In the evenings, after a day spent working on the grounds of Bethany University in Scotts Valley, Hector Navarro’s father would grab a quick dinner and head off to a second job doing small construction projects and home repairs.
Navarro would watch and think he’d never met a man who worked harder than his father. He’d think how proud he was of the way his dad had become a citizen and left the strawberry fields for a job that allowed his wife to raise their family of six — a simple but good life.
Navarro didn’t expect much more out of his own future. “I grew up thinking, ‘I come from humble roots so my life could quite possibly end up the same way,’” he says.
Then, Navarro found science.
Today, the 19-year-old Cowell College student is majoring in molecular, cell and developmental biology at UC Santa Cruz and is working in a genetics lab on campus with the goal of becoming a cancer researcher some day.
Navarro says even though his dad doesn’t completely understand the research he is doing on the mechanisms that drive cell division, his father is proud. “He always wears a UCSC sweatshirt,” Navarro says with a grin. “That’s so he can say: ‘Yeah, my son is a scientist there.’”
Navarro has dark hair, a quick smile, and a friendly manner.

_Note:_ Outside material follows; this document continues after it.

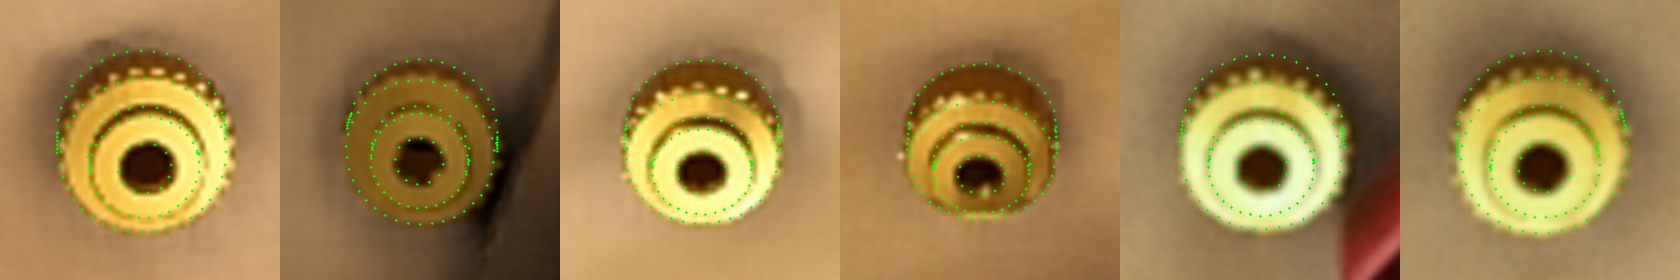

So it wasn’t unusual that he would ask questions when he discovered in high school that, not only was there a UC campus a few miles from his house, but also that a UC Santa Cruz professor of molecular, cell and developmental biology lived next door to a friend.
The answers Professor Bill Sullivan gave fascinated Navarro. Not understanding the university system, Navarro eagerly suggested to the geneticist that maybe he could “help out” at the lab when he was in college.
“He was just a really pleasant guy. I told him ‘sure,’” remembers Sullivan. “Like a lot of students, research is completely foreign to them.”
But Navarro didn’t forget the conversation and emailed Sullivan after his first year on campus. He applied for a position in Sullivan’s lab, interviewed, and won a spot.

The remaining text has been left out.